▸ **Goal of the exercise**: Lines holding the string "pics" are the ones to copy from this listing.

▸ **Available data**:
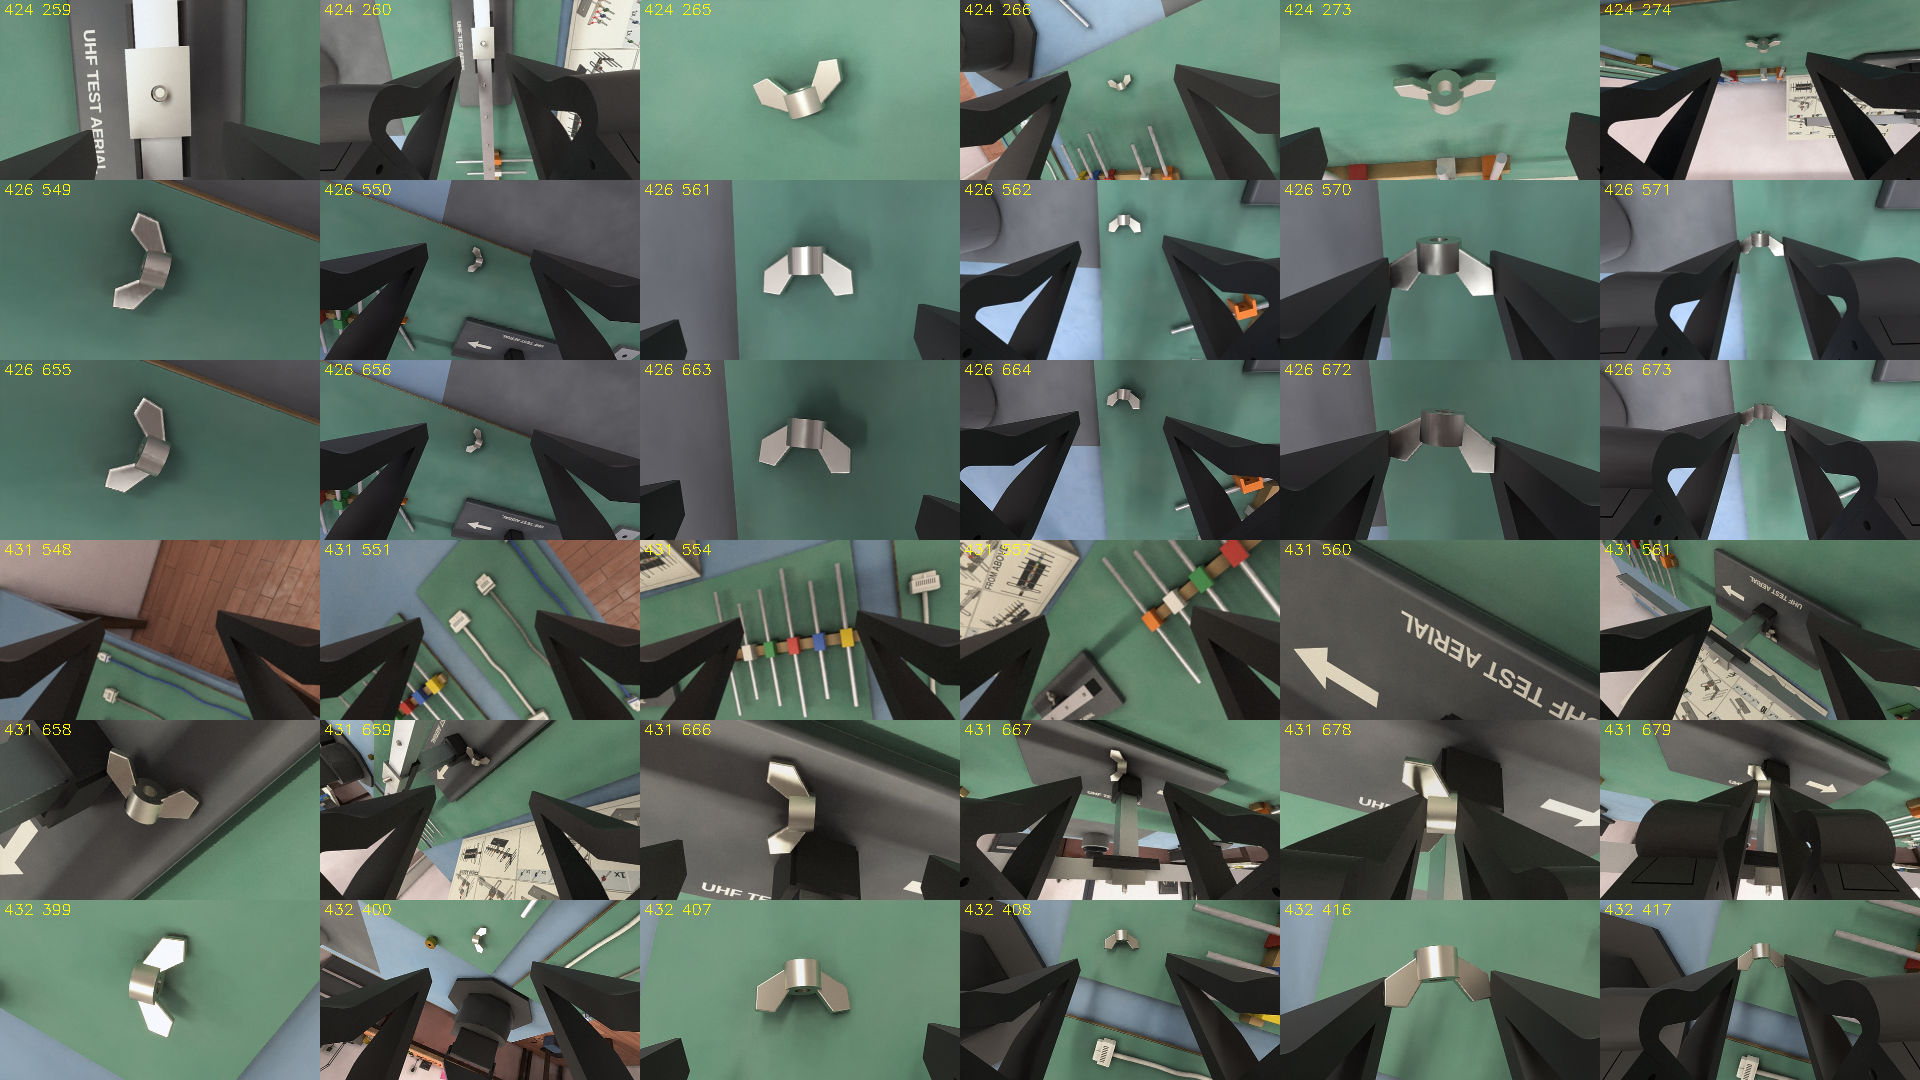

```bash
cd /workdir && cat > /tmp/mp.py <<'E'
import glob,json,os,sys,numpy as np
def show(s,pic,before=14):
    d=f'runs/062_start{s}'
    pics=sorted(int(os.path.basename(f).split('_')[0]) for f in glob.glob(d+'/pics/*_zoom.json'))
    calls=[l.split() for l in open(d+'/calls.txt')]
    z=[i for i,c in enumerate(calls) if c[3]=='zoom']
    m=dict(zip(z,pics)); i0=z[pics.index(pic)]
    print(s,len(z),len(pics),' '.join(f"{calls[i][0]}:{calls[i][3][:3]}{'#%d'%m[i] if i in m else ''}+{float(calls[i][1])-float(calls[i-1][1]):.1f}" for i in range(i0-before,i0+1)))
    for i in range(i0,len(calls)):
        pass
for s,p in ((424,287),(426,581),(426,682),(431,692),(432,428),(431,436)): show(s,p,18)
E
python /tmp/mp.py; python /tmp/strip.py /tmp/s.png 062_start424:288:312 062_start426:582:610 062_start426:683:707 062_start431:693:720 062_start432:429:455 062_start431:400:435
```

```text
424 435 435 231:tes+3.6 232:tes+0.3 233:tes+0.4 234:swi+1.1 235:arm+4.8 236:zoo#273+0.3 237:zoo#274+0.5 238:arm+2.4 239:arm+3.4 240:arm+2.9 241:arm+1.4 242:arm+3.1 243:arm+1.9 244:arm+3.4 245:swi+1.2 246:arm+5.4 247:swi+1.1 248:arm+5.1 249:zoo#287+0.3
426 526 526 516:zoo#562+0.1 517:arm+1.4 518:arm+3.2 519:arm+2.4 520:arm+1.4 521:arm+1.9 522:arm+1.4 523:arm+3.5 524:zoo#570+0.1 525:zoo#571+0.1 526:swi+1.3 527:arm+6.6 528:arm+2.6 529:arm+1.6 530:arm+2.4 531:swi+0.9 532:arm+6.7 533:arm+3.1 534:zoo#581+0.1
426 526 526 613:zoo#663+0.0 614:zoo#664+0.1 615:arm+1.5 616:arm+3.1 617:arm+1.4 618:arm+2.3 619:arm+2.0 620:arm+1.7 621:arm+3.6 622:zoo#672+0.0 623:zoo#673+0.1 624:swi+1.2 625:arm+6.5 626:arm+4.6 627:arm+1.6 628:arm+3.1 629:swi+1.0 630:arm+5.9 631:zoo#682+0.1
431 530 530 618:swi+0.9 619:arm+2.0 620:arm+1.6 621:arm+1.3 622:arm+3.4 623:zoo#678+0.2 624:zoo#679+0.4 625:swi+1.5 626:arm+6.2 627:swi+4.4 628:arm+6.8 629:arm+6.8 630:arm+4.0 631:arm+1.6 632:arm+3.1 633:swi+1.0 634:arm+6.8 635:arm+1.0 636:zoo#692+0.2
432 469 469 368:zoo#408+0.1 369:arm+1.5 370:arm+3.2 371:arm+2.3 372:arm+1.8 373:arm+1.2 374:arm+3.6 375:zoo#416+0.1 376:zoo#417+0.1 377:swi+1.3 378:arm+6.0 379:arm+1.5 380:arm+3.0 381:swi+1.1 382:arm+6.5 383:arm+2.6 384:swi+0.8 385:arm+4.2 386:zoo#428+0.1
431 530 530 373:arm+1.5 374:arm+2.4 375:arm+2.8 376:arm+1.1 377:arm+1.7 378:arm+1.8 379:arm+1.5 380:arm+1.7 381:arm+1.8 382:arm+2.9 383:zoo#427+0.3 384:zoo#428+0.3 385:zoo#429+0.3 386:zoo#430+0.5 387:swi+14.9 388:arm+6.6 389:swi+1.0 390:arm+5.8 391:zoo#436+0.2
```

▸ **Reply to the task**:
    pics=sorted(int(os.path.basename(f).split('_')[0]) for f in glob.glob(d+'/pics/*_zoom.json'))
    m=dict(zip(z,pics)); i0=z[pics.index(pic)]
    print(s,len(z),len(pics),' '.join(f"{calls[i][0]}:{calls[i][3][:3]}{'#%d'%m[i] if i in m else ''}+{float(calls[i][1])-float(calls[i-1][1]):.1f}" for i in range(i0-before,i0+1)))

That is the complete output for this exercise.